Las plántulas regeneradas se evaluaron mediante análisis de PCR de TAQMAN® (véase el Ejemplo 2) en busca de la presencia de ambos genes pmi y cry3A055, así como la ausencia del gen de espectomicina de resistencia antibiótica (Spec). Las plantas positivas para ambos transgenes, y las negativas para el gen spec, se transfirieron al invernadero para la propagación posterior. Los eventos positivos se identificaron y se cribaron usando bioensayos de insectos contra gusano de raíz de maíz. Los eventos insecticidas se caracterizaron para determinar el número de copias mediante análisis de TAQMAN. El MIR604 se seleccionó para el análisis posterior basándose en que tiene una copia única de los transgenes, buena expresión proteica como se identifica mediante ELISA, y buena actividad insecticida contra gusano de raíz de maíz.
El T0 MIR604 se retrocruzó con la línea de maíz endogámica CG00526, creando la población T1. Las plantas T1 se autofecundaron para crear la generación T2, y este proceso se repitió para crear una generación T3. La evaluación de progenie de las plantas T3 se empleó para identificar familias homocigotas (convertidas). El endogámico CG00526 convertido de MIR604 se cruzó con otras líneas endogámicas de élite para crear híbridos usados en estudios posteriores
Ejemplo 2. Detección de MIR604 mediante PCR de TAQMAN
El análisis de TAQMAN se llevó a cabo esencialmente como se describe en Ingham et al. (Biotechniques, 31:132140, 2001) incorporado aquí como referencia. Brevemente, el ADN genómico fue aislado de las hojas de plantas de maíz transgénicas y no transgénicas usando el kit de extracción de ADN genómico Puregene® (Gentra Systems, Minneapolis, MN) esencialmente de acuerdo con las instrucciones del fabricante, excepto que todas las etapas se llevaron a cabo en placas de 96 pocillos de 1,2 ml. El pelete de ADN seco se volvió a suspender en disolución amortiguadora TE (Tris-HCl 10 Mm, pH 8,0, EDTA 1 mM).

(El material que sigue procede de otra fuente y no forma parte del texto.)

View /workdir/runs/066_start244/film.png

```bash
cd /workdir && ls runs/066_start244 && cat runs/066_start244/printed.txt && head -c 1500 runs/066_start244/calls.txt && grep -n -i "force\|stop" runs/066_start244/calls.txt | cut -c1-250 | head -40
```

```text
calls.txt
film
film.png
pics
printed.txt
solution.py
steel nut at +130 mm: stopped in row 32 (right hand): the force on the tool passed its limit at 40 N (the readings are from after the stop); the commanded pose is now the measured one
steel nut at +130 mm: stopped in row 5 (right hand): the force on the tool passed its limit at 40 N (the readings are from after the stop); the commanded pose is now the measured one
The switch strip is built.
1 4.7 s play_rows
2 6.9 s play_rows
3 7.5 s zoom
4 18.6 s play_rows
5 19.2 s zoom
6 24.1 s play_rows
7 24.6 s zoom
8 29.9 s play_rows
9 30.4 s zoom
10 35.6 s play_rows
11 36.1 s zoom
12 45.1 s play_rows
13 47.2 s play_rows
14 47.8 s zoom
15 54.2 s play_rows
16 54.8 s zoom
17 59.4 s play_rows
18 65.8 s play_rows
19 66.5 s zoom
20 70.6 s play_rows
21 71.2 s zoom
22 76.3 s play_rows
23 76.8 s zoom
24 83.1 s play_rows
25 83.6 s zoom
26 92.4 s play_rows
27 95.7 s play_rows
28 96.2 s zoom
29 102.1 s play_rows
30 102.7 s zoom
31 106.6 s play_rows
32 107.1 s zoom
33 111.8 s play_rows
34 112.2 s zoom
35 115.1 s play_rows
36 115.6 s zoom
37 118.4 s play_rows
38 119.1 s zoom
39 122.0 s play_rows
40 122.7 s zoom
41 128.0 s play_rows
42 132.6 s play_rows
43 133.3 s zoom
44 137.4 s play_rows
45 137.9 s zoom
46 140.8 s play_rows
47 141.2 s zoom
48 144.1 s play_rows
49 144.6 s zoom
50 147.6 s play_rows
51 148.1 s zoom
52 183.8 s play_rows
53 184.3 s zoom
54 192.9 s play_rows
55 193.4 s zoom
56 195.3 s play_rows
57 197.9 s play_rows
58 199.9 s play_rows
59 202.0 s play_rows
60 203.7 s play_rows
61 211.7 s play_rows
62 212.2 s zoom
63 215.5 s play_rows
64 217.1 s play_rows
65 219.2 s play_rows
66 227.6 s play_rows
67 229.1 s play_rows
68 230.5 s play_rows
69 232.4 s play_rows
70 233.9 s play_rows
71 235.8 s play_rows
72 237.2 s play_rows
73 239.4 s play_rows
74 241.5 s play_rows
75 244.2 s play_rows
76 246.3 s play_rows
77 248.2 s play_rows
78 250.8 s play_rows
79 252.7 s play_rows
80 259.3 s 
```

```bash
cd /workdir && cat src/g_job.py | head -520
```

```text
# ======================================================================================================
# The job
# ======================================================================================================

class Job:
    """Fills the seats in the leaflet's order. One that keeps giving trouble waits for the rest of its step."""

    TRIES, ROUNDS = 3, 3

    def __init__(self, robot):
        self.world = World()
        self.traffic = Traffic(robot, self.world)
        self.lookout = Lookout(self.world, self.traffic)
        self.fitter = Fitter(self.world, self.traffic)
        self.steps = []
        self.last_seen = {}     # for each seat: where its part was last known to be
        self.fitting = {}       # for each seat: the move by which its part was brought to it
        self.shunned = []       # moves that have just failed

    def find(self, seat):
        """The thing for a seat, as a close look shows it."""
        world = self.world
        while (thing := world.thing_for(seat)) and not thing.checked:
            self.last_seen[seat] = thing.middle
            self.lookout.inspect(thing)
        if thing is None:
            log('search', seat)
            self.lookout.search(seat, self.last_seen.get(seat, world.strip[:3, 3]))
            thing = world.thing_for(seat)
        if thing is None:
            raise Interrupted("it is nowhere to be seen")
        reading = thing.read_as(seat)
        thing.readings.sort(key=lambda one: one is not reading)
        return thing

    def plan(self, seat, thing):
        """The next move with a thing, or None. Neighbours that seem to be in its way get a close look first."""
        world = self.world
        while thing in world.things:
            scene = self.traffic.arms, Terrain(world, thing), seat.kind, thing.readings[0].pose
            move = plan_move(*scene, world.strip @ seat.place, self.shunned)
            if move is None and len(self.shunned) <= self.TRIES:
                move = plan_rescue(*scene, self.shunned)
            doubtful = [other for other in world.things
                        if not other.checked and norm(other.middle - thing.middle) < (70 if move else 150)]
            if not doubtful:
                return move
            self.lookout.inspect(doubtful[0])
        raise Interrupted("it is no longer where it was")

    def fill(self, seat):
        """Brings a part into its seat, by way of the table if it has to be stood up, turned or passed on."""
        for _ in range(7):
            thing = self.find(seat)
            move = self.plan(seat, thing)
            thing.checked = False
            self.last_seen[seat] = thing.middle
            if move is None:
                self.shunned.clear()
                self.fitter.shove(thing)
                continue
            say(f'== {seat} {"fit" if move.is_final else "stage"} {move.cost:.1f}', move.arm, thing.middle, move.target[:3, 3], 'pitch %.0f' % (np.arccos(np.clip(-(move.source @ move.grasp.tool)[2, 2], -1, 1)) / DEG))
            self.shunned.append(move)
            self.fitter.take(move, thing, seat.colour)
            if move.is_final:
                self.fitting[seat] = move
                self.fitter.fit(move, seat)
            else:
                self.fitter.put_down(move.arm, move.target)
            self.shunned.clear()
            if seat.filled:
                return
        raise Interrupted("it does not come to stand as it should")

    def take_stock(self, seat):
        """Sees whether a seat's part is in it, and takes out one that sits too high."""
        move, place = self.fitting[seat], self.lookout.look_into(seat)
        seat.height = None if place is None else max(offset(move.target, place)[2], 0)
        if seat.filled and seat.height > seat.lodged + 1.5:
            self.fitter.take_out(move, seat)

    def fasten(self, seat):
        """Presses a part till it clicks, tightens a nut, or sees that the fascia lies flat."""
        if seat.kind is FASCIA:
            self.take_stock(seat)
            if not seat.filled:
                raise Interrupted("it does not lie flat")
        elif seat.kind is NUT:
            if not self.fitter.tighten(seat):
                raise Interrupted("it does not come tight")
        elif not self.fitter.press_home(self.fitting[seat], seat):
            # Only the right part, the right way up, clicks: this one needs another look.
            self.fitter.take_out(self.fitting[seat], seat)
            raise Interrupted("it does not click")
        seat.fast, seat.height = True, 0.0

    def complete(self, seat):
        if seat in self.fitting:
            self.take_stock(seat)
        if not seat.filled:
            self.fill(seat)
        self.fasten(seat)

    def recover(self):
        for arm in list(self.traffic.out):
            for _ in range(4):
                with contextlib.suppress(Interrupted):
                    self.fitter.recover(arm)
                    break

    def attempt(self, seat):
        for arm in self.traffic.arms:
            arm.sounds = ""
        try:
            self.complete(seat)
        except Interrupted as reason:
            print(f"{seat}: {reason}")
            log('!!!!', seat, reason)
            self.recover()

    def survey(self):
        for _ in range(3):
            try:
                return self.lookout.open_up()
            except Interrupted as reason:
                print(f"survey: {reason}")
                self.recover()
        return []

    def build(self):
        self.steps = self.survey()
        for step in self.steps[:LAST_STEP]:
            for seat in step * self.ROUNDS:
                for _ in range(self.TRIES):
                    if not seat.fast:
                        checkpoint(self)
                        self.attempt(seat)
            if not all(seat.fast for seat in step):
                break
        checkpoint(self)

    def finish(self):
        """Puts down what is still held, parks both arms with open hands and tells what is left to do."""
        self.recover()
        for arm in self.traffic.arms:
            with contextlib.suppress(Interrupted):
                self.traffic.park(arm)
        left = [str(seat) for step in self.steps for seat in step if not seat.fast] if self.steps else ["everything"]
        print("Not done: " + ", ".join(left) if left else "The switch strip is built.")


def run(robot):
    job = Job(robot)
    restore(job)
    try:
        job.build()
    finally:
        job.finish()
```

Las reacciones de PCR de TAQMAN se llevaron a cabo en placas de 96 pocillos. Para el control del gen de maíz endógeno, se diseñaron cebadores y sondas específicos para el gen de alcohol deshidrogenasa (adh) Zea mays (nº de acceso Genbank AF044295). Se reconocerá por la persona experta que otros genes de maíz se pueden usar como controles endógenos. Las reacciones se multiplexaron para amplificar simultáneamente cry3A055 y adh o pmi y adh. Para cada muestra, se generó una mezcla maestra combinando 20 l de ADN genómico extraído con 35 l de 2x TAQMAN Universal PCR Master Mix (Applied Biosystems) suplementada con cebadores hasta una concentración final de 900 nM cada uno, sondas hasta una concentración final de 100 nM cada una, y agua hasta un volumen final de 70 l. Esta mezcla se distribuyó en tres réplicas de 20 l cada una en placas de amplificación de 96 pocillos y se sellaron con película de sellado por calor ópticamente transparente (Marsh Bio Products). La PCR se ejecutó en el instrumento ABI Prism 7700 usando los siguientes parámetros de amplificación: 2 min. a 50ºC y 10 min. a 95ºC, seguido de 35 ciclos de 15 s a 95ºC y 1 min. a 60ºC.
Los resultados del análisis de TAQMAN demostraron que el evento MIR604 tuvo una copia del gen cry3A055 y una copia del gen pmi.
Ejemplos de combinaciones de secuencia cebadora/sonda apropiadas las cuales que se usaron son:
Nombre del cebador
Secuencia del cebador SEC ID NO:
Cry3A055-directo
5’-TACGAGAGCTGGGTGAACTTCA-3’ SEC ID NO: 47
Cry3A055-inverso
5’-CGATCAGGTCCAGCACGG-3’ SEC ID NO: 48
Cry3A055-sonda
5’-CCGCTACCGCCGCGAGATGA-3’ SEC ID NO: 49
(marcador 5’ = FAM, marcador 3’ = TAMRA)
PMI-directo
5’-CCGGGTGAATCAGCGTTT-3’ SEC ID NO: 50
PMI-inverso
5’-GCCGTGGCCTTTGACAGT-3’ SEC ID NO: 51
PMI-sonda
5’-TGCCGCCAACGAATCACCGG-3’ SEC ID NO: 52
(marcador 5’ = FAM, marcador 3’ = TAMRA)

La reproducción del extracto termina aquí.